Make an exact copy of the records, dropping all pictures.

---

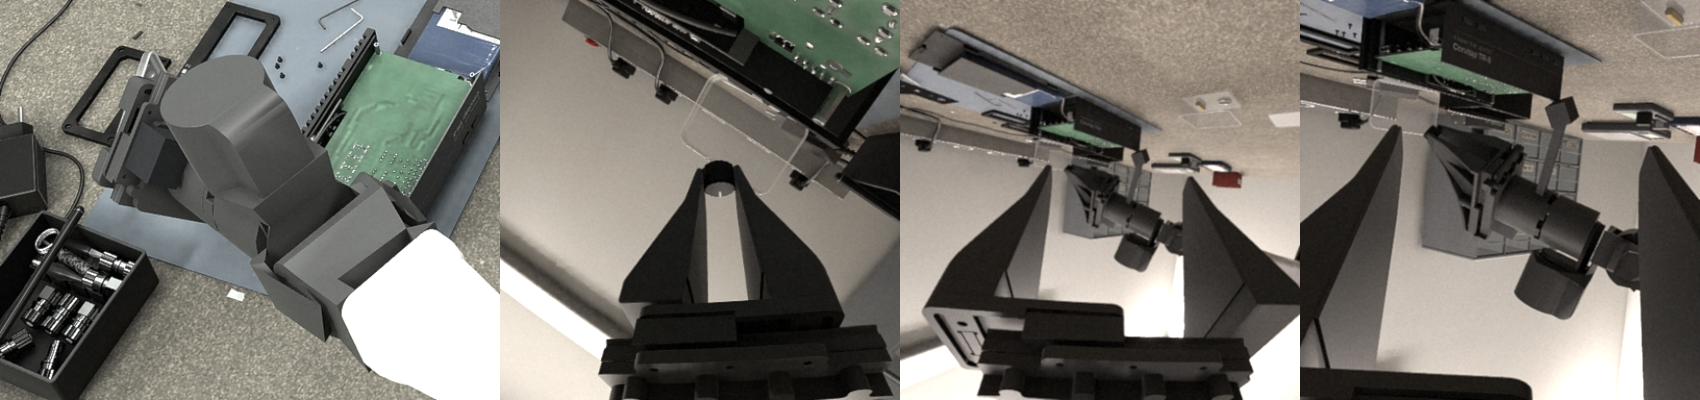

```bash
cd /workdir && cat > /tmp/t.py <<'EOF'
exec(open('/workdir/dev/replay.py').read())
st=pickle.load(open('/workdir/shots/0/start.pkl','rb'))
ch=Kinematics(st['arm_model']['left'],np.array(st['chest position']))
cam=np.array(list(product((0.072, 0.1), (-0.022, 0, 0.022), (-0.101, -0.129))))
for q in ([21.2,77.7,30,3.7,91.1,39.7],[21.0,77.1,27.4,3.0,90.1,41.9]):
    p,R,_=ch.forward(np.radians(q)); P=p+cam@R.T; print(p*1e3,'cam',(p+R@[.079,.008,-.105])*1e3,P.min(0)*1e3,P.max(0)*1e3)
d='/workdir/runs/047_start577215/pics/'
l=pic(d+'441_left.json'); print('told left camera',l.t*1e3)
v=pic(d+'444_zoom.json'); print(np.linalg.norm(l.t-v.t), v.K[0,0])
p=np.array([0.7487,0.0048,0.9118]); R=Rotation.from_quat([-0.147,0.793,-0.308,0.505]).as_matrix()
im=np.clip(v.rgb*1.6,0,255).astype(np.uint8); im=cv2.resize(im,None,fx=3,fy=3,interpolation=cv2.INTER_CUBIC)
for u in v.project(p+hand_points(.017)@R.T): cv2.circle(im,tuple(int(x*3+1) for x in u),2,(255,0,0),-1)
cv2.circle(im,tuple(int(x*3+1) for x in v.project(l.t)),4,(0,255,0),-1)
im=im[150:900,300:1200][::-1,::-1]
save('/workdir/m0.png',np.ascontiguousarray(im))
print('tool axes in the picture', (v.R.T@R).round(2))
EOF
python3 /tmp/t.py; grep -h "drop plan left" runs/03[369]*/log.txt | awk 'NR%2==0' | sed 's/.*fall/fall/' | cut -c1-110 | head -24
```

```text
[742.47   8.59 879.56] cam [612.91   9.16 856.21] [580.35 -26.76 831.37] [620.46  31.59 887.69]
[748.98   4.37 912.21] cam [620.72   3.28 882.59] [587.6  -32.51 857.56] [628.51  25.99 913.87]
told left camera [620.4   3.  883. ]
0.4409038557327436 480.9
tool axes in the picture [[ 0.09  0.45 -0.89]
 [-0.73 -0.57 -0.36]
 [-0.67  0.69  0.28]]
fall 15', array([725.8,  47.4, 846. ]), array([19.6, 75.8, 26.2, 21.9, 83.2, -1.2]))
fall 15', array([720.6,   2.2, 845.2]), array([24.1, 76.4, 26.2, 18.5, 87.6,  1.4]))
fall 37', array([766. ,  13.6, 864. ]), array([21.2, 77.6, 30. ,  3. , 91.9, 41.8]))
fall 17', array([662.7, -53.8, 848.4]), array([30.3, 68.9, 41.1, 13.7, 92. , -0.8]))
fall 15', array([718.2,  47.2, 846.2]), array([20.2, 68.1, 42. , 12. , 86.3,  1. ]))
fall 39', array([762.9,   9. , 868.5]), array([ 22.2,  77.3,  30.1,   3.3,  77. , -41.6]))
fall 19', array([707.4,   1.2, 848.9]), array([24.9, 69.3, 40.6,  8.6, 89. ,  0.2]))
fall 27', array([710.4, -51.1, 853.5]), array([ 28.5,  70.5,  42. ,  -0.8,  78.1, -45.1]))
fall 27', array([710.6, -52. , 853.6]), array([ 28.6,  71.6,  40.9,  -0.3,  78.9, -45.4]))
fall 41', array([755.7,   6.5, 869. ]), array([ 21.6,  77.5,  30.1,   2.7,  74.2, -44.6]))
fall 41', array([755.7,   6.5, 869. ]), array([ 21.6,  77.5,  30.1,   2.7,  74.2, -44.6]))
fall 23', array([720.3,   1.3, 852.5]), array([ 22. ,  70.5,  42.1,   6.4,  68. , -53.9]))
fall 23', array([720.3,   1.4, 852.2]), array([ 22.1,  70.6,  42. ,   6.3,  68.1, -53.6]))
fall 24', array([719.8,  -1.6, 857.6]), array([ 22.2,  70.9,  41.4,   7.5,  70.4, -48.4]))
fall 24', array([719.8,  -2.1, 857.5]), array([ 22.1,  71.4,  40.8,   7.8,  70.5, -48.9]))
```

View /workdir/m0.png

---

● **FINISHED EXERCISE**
```bash
cd /workdir && cat > /tmp/t.py <<'EOF'
exec(open('/workdir/dev/replay.py').read())
st=pickle.load(open('/workdir/shots/0/start.pkl','rb'))
ch=Kinematics(st['arm_model']['left'],np.array(st['chest position']))
cam=np.array(list(product((0.072, 0.1), (-0.022, 0, 0.022), (-0.101, -0.129))))
for q in ([21.2,77.7,30,3.7,91.1,39.7],[21.0,77.1,27.4,3.0,90.1,41.9]):
    p,R,_=ch.forward(np.radians(q)); P=p+cam@R.T; print(p*1e3,'cam',(p+R@[.079,.008,-.105])*1e3,P.min(0)*1e3,P.max(0)*1e3)
d='/workdir/runs/047_start577215/pics/'
l=pic(d+'441_left.json'); print('told left camera',l.t*1e3)
v=pic(d+'444_zoom.json'); print(np.linalg.norm(l.t-v.t), v.K[0,0])
p=np.array([0.7487,0.0048,0.9118]); R=Rotation.from_quat([-0.147,0.793,-0.308,0.505]).as_matrix()
im=np.clip(v.rgb*1.6,0,255).astype(np.uint8); im=cv2.resize(im,None,fx=3,fy=3,interpolation=cv2.INTER_CUBIC)
for u in v.project(p+hand_points(.017)@R.T): cv2.circle(im,tuple(int(x*3+1) for x in u),2,(255,0,0),-1)
cv2.circle(im,tuple(int(x*3+1) for x in v.project(l.t)),4,(0,255,0),-1)
im=im[150:900,300:1200][::-1,::-1]
save('/workdir/m0.png',np.ascontiguousarray(im))
print('tool axes in the picture', (v.R.T@R).round(2))
EOF
python3 /tmp/t.py; grep -h "drop plan left" runs/03[369]*/log.txt | awk 'NR%2==0' | sed 's/.*fall/fall/' | cut -c1-110 | head -24
```

```text
[742.47   8.59 879.56] cam [612.91   9.16 856.21] [580.35 -26.76 831.37] [620.46  31.59 887.69]
[748.98   4.37 912.21] cam [620.72   3.28 882.59] [587.6  -32.51 857.56] [628.51  25.99 913.87]
told left camera [620.4   3.  883. ]
0.4409038557327436 480.9
tool axes in the picture [[ 0.09  0.45 -0.89]
 [-0.73 -0.57 -0.36]
 [-0.67  0.69  0.28]]
fall 15', array([725.8,  47.4, 846. ]), array([19.6, 75.8, 26.2, 21.9, 83.2, -1.2]))
fall 15', array([720.6,   2.2, 845.2]), array([24.1, 76.4, 26.2, 18.5, 87.6,  1.4]))
fall 37', array([766. ,  13.6, 864. ]), array([21.2, 77.6, 30. ,  3. , 91.9, 41.8]))
fall 17', array([662.7, -53.8, 848.4]), array([30.3, 68.9, 41.1, 13.7, 92. , -0.8]))
fall 15', array([718.2,  47.2, 846.2]), array([20.2, 68.1, 42. , 12. , 86.3,  1. ]))
fall 39', array([762.9,   9. , 868.5]), array([ 22.2,  77.3,  30.1,   3.3,  77. , -41.6]))
fall 19', array([707.4,   1.2, 848.9]), array([24.9, 69.3, 40.6,  8.6, 89. ,  0.2]))
fall 27', array([710.4, -51.1, 853.5]), array([ 28.5,  70.5,  42. ,  -0.8,  78.1, -45.1]))
fall 27', array([710.6, -52. , 853.6]), array([ 28.6,  71.6,  40.9,  -0.3,  78.9, -45.4]))
fall 41', array([755.7,   6.5, 869. ]), array([ 21.6,  77.5,  30.1,   2.7,  74.2, -44.6]))
fall 41', array([755.7,   6.5, 869. ]), array([ 21.6,  77.5,  30.1,   2.7,  74.2, -44.6]))
fall 23', array([720.3,   1.3, 852.5]), array([ 22. ,  70.5,  42.1,   6.4,  68. , -53.9]))
fall 23', array([720.3,   1.4, 852.2]), array([ 22.1,  70.6,  42. ,   6.3,  68.1, -53.6]))
fall 24', array([719.8,  -1.6, 857.6]), array([ 22.2,  70.9,  41.4,   7.5,  70.4, -48.4]))
fall 24', array([719.8,  -2.1, 857.5]), array([ 22.1,  71.4,  40.8,   7.8,  70.5, -48.9]))
```

View /workdir/m0.png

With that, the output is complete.